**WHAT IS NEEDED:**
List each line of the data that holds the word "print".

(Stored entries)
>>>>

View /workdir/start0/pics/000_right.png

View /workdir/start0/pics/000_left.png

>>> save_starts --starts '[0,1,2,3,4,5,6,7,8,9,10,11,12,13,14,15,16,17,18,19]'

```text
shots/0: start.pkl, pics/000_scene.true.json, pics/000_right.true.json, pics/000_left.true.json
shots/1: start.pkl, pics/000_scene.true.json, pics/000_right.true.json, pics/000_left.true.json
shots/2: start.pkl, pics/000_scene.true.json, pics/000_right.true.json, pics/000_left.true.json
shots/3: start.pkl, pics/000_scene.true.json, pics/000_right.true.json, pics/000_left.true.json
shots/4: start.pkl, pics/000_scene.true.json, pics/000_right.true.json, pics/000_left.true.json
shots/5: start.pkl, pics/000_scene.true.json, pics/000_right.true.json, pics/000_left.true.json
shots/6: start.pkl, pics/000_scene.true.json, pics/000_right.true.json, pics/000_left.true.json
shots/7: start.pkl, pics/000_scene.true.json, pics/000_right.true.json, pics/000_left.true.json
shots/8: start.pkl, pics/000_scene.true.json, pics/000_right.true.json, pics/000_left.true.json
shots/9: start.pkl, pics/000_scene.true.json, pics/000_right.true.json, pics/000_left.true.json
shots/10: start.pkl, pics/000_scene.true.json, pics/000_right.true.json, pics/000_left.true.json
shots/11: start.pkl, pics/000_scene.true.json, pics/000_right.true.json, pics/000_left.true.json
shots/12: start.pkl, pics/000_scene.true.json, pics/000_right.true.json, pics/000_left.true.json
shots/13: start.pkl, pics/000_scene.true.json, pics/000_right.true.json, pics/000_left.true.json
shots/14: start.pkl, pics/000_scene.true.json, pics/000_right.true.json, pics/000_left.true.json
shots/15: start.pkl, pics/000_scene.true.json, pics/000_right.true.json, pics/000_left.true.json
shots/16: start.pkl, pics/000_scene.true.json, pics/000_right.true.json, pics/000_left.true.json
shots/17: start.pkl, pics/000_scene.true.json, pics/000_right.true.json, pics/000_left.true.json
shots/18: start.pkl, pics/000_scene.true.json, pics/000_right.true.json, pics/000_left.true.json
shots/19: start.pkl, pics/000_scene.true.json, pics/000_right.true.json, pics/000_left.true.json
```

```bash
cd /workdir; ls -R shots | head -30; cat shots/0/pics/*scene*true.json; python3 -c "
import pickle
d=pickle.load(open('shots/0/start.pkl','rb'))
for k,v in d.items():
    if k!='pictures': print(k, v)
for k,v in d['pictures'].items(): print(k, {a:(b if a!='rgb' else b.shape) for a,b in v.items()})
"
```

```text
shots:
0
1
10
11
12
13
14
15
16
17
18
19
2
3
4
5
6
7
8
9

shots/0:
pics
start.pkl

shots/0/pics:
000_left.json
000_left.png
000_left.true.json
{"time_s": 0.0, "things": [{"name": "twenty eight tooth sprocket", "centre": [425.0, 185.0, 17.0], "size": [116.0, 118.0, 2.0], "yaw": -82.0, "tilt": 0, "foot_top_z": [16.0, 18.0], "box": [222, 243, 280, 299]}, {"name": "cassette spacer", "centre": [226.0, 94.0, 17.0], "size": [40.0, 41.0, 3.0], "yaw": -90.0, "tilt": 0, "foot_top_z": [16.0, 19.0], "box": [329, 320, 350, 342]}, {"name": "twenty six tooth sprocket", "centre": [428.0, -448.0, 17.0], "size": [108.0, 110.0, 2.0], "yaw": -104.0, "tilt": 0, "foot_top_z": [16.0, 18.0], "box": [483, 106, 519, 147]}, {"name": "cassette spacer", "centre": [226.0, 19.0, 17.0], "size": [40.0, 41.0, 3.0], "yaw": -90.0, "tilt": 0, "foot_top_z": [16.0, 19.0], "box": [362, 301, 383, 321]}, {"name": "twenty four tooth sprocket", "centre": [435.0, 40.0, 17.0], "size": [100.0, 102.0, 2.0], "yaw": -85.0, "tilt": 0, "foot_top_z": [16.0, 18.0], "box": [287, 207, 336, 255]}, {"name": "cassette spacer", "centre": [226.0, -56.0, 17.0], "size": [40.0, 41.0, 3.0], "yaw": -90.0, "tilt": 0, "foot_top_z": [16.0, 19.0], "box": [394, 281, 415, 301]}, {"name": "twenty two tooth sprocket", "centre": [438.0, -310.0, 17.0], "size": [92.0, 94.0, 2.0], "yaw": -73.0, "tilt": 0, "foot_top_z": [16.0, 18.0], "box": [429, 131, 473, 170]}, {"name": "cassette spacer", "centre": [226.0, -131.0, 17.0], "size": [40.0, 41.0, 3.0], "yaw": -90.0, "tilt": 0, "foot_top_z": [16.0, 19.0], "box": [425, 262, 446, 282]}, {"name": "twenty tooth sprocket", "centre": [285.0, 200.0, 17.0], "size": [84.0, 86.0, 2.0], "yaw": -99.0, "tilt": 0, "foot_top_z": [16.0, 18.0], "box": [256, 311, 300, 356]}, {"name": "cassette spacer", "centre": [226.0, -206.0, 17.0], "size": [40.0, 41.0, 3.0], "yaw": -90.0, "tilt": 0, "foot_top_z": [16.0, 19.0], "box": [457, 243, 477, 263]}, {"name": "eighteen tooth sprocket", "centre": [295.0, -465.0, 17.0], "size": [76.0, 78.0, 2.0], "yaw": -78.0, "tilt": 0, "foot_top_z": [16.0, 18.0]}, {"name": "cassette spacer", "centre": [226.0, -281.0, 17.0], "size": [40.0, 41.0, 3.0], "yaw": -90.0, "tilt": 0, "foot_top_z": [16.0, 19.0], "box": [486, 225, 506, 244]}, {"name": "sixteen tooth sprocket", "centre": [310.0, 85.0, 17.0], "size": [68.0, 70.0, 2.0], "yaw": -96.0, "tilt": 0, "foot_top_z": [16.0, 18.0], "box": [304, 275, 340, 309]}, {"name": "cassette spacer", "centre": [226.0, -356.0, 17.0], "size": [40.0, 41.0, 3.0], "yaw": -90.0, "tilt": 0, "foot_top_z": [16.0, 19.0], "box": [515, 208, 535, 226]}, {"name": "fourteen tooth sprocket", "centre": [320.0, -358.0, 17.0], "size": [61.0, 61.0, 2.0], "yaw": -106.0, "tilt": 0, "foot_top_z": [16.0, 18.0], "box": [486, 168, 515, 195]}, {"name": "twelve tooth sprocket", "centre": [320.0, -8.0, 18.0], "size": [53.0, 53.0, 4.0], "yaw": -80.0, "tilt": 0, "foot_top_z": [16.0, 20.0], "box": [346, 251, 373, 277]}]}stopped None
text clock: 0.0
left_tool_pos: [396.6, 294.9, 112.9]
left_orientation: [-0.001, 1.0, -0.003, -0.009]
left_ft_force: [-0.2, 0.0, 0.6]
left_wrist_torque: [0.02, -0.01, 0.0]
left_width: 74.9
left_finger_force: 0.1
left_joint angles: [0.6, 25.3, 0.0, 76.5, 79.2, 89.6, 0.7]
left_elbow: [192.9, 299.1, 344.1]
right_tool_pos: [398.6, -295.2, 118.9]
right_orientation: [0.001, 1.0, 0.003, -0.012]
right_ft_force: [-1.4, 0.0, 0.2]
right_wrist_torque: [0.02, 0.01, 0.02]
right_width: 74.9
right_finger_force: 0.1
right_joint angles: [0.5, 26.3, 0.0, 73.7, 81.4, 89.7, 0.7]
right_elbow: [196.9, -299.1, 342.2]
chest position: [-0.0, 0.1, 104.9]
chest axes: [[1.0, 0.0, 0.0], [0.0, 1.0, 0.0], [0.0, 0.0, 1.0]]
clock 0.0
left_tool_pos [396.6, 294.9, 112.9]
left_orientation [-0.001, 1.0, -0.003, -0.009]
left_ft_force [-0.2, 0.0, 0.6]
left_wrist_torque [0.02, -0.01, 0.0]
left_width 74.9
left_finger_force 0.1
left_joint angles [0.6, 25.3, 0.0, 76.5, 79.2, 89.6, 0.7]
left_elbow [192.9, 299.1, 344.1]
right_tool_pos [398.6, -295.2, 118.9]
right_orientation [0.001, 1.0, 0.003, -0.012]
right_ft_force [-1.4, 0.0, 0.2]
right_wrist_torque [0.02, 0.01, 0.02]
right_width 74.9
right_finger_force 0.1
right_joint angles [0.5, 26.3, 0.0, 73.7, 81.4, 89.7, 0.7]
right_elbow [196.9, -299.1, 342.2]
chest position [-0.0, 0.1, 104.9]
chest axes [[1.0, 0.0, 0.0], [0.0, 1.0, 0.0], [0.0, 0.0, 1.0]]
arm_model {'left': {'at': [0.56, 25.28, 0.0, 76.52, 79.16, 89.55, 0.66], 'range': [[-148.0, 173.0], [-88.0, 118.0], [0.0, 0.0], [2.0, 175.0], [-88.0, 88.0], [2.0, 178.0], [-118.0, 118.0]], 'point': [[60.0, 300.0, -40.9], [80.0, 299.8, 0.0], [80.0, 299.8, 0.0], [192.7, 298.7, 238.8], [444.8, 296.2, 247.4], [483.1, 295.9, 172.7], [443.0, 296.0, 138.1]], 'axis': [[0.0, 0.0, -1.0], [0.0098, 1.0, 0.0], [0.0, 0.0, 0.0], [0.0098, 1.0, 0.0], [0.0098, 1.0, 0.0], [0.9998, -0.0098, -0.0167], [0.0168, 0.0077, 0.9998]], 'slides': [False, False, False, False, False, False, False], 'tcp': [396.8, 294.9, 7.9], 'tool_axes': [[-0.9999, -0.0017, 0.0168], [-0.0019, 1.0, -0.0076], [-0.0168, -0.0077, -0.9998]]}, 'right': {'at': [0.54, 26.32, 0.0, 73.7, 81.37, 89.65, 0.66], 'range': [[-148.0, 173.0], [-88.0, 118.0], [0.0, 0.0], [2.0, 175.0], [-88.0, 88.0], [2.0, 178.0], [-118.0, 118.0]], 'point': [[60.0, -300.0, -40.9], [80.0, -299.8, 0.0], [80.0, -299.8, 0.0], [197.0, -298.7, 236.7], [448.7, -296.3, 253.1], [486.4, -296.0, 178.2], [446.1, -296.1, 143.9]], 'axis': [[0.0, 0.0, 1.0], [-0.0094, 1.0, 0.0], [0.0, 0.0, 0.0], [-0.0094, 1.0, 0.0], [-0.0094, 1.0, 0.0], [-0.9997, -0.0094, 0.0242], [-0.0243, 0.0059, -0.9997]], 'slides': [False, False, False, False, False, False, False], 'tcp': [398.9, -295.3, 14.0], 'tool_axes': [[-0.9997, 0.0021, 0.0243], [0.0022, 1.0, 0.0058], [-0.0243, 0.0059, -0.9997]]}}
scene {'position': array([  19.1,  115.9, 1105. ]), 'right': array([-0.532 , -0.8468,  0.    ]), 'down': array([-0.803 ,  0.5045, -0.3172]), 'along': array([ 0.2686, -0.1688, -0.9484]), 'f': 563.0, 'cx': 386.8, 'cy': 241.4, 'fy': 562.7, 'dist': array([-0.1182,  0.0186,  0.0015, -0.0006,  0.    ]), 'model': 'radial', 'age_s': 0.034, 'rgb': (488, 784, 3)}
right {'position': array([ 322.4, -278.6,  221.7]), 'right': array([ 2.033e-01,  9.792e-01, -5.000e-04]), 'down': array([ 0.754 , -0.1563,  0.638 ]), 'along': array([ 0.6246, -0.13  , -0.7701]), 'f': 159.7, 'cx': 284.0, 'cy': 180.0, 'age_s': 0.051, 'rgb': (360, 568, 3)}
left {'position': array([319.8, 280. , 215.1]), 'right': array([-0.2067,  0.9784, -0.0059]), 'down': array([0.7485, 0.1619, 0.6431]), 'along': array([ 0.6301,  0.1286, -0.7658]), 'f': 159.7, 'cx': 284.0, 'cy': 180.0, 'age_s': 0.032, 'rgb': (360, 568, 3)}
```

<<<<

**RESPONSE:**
    if k!='pictures': print(k, v)
for k,v in d['pictures'].items(): print(k, {a:(b if a!='rgb' else b.shape) for a,b in v.items()})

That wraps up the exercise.